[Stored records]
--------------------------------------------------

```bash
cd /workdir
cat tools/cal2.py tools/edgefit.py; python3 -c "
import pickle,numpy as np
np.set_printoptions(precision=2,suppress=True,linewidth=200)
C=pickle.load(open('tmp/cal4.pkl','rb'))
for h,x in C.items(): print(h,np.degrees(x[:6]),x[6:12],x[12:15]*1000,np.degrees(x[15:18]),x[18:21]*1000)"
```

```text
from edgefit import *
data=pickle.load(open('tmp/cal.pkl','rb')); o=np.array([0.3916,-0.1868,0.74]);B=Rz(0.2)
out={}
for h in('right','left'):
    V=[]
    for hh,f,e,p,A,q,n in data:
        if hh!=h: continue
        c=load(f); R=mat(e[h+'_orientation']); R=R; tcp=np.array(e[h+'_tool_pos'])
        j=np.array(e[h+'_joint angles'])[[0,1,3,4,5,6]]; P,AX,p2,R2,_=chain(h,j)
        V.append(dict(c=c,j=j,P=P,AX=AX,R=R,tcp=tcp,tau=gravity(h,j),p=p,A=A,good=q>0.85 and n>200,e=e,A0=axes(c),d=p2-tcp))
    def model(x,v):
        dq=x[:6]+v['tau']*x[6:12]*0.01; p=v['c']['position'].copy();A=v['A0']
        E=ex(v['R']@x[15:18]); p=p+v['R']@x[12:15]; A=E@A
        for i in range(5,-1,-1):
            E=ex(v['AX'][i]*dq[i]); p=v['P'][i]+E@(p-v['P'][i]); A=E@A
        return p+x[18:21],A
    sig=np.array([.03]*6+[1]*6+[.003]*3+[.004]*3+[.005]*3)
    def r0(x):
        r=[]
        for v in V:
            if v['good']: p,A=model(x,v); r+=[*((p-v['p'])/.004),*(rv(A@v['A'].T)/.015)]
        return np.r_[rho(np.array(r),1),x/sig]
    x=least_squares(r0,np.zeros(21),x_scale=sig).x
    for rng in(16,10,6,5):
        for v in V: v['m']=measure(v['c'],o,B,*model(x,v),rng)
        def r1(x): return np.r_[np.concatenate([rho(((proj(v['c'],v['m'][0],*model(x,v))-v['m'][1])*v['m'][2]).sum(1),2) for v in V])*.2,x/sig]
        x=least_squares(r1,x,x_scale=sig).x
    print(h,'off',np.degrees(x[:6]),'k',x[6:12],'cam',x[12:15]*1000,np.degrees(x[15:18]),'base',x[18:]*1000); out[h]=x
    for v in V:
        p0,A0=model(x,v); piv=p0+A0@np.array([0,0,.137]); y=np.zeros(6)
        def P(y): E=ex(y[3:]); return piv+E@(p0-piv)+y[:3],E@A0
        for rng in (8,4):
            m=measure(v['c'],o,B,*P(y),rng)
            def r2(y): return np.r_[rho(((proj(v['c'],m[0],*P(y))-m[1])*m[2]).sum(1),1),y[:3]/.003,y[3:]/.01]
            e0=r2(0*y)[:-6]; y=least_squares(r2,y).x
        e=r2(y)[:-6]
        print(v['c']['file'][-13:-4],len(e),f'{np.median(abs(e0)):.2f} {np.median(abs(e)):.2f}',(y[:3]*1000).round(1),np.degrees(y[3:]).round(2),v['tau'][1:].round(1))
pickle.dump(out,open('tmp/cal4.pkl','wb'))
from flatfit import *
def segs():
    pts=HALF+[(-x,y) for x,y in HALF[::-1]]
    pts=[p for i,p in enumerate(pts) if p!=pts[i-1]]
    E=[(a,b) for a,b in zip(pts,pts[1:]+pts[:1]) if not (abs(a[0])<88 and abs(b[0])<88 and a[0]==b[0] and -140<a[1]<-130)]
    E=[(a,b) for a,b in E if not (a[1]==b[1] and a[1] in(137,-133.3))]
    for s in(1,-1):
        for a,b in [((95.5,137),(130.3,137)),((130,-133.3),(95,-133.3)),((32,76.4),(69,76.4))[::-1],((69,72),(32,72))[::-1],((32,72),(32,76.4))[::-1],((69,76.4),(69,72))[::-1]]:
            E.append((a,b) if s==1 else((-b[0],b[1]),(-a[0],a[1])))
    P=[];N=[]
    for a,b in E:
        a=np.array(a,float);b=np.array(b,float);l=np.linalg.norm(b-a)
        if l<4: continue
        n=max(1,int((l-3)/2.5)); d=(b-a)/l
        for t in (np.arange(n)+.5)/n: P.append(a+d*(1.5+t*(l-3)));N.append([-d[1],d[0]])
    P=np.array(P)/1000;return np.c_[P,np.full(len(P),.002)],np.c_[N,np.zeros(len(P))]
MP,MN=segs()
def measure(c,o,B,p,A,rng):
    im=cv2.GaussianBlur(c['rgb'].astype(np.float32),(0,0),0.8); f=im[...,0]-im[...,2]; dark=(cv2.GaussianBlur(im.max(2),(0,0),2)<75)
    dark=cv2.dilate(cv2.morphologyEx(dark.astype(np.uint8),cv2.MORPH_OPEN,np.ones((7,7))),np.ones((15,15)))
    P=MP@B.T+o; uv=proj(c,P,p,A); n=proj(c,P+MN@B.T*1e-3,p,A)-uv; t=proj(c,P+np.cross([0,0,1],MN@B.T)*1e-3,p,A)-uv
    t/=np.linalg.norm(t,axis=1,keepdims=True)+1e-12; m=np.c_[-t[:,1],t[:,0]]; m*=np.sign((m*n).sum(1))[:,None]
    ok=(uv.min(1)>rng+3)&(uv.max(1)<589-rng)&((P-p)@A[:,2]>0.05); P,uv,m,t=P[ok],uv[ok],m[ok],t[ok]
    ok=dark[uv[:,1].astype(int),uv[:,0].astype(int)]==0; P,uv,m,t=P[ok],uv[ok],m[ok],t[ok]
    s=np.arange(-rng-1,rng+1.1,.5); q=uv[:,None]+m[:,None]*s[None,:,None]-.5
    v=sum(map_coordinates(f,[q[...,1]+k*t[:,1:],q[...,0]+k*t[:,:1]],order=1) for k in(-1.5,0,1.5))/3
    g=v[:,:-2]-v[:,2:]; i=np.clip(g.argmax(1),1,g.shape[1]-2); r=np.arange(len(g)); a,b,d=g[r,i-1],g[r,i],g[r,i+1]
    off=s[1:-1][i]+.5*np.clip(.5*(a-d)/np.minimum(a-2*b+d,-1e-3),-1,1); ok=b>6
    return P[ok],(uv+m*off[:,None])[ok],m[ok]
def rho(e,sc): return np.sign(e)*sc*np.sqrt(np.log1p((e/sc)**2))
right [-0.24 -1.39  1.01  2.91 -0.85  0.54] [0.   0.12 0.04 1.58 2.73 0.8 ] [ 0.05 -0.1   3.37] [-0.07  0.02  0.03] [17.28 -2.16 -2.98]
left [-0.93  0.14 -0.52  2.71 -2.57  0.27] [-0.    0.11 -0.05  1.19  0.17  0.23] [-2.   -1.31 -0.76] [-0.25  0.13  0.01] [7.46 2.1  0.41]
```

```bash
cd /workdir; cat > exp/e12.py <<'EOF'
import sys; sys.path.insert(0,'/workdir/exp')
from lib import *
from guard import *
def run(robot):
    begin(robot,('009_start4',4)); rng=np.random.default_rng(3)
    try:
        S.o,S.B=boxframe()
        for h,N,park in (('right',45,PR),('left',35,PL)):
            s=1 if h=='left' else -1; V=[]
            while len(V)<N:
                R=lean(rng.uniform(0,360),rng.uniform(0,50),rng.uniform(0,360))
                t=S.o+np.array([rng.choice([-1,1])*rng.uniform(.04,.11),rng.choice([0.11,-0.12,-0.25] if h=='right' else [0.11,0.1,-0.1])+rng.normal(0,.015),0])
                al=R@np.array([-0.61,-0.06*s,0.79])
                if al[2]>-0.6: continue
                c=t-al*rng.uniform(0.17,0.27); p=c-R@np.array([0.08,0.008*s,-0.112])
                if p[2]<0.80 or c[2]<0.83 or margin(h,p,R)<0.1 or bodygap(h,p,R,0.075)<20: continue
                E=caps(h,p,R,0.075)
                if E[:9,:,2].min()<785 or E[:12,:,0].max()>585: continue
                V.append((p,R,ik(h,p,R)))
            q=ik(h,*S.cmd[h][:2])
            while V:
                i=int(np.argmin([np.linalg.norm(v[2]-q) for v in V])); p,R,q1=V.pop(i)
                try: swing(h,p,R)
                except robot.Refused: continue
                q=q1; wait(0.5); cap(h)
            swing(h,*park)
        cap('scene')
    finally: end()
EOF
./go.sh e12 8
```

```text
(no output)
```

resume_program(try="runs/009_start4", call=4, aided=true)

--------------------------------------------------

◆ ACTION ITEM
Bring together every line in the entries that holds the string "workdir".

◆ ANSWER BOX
cd /workdir
cd /workdir; cat > exp/e12.py <<'EOF'
import sys; sys.path.insert(0,'/workdir/exp')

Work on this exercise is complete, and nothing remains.